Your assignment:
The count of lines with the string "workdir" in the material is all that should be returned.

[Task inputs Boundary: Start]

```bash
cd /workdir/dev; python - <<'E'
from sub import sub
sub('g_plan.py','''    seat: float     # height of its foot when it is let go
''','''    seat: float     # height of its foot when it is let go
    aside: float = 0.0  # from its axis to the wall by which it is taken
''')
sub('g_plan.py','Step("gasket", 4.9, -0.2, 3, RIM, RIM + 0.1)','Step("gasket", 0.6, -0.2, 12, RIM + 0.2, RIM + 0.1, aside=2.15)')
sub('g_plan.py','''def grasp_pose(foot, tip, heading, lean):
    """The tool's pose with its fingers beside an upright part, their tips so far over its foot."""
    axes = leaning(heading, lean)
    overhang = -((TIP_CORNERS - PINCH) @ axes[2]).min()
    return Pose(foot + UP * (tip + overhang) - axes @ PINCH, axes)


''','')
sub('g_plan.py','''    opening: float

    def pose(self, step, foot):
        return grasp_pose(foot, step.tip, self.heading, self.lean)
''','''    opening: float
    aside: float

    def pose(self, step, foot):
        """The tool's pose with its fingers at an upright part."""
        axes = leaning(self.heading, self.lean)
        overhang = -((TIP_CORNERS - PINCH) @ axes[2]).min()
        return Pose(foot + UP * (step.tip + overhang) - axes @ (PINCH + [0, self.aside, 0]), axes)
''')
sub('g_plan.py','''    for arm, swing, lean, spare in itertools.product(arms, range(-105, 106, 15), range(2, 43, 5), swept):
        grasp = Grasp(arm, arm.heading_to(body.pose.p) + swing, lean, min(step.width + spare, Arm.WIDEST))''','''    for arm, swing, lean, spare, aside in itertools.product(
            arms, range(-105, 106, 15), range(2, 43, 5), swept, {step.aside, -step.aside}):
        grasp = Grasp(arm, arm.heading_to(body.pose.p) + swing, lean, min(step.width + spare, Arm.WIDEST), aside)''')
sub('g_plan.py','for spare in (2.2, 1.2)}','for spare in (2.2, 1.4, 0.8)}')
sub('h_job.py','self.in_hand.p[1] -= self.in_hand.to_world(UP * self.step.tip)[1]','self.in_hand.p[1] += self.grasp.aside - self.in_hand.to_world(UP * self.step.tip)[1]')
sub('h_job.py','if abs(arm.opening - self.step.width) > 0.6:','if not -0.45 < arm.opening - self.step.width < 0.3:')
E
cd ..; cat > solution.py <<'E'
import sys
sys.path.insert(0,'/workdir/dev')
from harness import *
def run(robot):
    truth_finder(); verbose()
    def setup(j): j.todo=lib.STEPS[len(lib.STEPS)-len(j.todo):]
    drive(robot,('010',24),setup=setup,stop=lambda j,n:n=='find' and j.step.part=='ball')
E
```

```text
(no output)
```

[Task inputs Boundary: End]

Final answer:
2